Was dagegen tatsächlich auf massive Kritik stößt, sind der Umstand, dass die Gefangenen oft keine Wahl haben, ob sie arbeiten oder nicht, sowie die niedrige Bezahlung. Wohl der größte Kritiker ist die Gefangenengewerkschaft, eine bundesweite Organisation, die sich für Arbeiter in Gefangenschaft einsetzt. „Wir sagen, wenn ein Gefangener etwas für eine externe Firma produziert, dann muss er den Mindestlohn erhalten“, erklärt Manuel Matzke, Bundessprecher der Gefangenengewerkschaft. „Sie leisten hier immerhin die gleiche Arbeit wie andere.“ Welchen Lohn die Insassen erhalten, ist von Bundesland zu Bundesland verschieden, innerhalb eines Landes aber einheitlich. Mit dem Mindestlohn hat die Bezahlung grundsätzlich wenig zu tun.

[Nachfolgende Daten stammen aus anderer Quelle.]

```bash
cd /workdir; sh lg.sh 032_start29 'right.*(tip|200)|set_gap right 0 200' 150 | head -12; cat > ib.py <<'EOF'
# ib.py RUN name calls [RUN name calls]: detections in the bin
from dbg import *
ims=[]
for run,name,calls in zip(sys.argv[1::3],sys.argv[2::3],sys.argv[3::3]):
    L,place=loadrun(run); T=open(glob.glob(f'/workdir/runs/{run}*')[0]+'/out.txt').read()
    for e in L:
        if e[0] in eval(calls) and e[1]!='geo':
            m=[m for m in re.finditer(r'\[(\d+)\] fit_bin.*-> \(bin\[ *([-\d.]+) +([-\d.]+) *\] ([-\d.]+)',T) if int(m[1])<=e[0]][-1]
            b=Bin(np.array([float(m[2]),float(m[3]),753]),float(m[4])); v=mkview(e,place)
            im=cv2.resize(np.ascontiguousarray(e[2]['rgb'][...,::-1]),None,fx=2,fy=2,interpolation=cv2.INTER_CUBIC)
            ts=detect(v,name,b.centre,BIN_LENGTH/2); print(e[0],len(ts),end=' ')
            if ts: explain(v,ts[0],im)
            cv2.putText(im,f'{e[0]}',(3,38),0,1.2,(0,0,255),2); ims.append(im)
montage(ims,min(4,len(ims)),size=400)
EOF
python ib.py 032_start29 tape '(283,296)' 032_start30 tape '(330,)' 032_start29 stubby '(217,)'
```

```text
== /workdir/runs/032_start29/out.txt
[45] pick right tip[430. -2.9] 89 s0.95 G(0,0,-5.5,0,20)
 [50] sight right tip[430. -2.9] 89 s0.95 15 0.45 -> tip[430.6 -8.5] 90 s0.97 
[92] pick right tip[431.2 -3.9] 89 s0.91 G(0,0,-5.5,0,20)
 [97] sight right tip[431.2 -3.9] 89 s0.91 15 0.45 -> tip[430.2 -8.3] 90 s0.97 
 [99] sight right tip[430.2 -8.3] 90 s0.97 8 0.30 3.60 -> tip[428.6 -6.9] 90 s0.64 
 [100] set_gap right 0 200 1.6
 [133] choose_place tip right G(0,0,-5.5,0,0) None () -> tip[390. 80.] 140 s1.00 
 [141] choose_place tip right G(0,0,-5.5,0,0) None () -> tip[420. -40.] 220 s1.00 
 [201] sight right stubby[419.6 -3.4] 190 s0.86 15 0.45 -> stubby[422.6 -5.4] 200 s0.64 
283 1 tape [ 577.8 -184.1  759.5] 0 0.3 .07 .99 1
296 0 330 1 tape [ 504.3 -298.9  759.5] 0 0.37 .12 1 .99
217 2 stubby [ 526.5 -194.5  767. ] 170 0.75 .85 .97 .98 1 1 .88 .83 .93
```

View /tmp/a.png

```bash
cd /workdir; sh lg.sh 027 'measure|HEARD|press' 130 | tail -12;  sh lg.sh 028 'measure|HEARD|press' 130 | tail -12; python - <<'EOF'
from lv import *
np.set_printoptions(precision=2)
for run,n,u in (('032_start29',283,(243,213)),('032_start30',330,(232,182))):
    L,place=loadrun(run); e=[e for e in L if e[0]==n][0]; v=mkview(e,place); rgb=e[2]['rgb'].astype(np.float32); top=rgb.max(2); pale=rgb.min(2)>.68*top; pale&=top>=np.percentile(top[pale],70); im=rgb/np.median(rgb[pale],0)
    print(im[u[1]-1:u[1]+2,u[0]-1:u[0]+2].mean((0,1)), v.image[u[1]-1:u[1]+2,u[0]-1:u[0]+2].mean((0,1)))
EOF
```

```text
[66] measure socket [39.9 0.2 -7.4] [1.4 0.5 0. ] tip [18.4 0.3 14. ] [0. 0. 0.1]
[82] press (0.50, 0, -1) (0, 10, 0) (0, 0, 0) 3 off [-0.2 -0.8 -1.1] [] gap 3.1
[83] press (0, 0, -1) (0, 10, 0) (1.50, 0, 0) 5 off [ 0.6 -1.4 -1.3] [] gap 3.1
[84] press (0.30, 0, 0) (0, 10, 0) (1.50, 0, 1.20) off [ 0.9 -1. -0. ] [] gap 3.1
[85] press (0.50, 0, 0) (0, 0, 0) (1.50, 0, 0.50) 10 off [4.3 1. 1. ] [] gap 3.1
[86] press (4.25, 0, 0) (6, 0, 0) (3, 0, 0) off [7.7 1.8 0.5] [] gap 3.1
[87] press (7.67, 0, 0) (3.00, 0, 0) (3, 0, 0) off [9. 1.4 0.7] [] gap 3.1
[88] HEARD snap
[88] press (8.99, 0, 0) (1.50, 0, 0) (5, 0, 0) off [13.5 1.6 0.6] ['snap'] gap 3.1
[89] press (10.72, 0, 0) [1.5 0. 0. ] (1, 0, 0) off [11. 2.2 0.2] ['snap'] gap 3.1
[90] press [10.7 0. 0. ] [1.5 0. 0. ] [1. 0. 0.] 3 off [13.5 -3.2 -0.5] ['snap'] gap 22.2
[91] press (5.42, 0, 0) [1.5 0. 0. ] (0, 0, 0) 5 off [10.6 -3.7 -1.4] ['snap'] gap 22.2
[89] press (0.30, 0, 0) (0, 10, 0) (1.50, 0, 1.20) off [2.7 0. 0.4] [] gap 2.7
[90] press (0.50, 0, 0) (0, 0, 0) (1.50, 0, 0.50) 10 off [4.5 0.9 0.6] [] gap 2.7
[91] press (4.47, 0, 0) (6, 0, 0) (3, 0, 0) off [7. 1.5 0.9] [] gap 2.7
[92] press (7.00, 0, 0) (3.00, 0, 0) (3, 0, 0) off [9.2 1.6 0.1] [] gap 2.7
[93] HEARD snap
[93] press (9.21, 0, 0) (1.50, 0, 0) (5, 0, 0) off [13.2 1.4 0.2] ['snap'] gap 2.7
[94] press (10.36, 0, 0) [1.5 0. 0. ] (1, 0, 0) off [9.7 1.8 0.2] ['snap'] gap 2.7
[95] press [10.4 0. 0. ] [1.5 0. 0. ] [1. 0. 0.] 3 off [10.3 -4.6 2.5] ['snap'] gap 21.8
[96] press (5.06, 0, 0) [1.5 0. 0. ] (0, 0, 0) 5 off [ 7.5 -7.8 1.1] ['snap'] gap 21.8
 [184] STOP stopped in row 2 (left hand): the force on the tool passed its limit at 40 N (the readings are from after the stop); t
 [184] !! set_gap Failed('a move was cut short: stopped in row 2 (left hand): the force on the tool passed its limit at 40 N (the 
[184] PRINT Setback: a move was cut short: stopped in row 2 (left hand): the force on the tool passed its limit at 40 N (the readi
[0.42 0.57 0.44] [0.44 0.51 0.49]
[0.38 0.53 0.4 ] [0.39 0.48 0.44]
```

Dass die Insassen dafür nichts für Unterkunft und Verpflegung ausgeben müssen, ist für Manuel Matzke kein Argument. „Diejenigen könnten stattdessen entsprechende Haftkosten zahlen, das wäre alles umsetzbar.“ Nicht nur wäre das ein wichtiges Signal für die Betreffenden, nämlich, dass Arbeit sich lohnt. „Mindestlohn bedeutet aber auch die Einbeziehung in die sozialen Leistungssysteme“, sprich: Rentenkasse, Krankenversicherung und so weiter. Dass die Gefangenen dann auch ganz andere Möglichkeiten zur Entschädigung der Opfer haben, machten sich viele dabei auch nicht klar.

Klischee vs. Realität

Klischee
Gefangene sind Zwangsarbeiter.

Realität
Auch wenn der Gesetzgeber lieber von „Arbeitspflicht“ spricht – die Betitelung ist nicht falsch. Denn wer in einem Gefängnis in Baden-Württemberg arbeitsfähig ist, muss auch arbeiten. Wer sich weigert, muss mit Bestrafungen rechnen, zum Beispiel Kürzung der Freizeit oder der Fernseher des Insassen wird einkassiert. Das Grundgesetz erklärt die Zwangsarbeit für Strafgefangene sogar explizit für zulässig. Die Grenzen zwischen Arbeitspflicht und Zwangsarbeit sind nicht ganz eindeutig. Einige Bundesländer haben die Arbeitspflicht mittlerweile abgeschafft, in Baden-Württemberg herrscht aber die Auffassung, dass eine geregelte Arbeit – in Verbindung mit einem geregelten Tagesablauf und dem Zusammenarbeiten mit anderen – für die Resozialisierung der Gefangenen wichtig ist. Die Gefangenengewerkschaft setzt sich entschieden gegen die Arbeitspflicht ein und fordert eine grundsätzliche Abschaffung.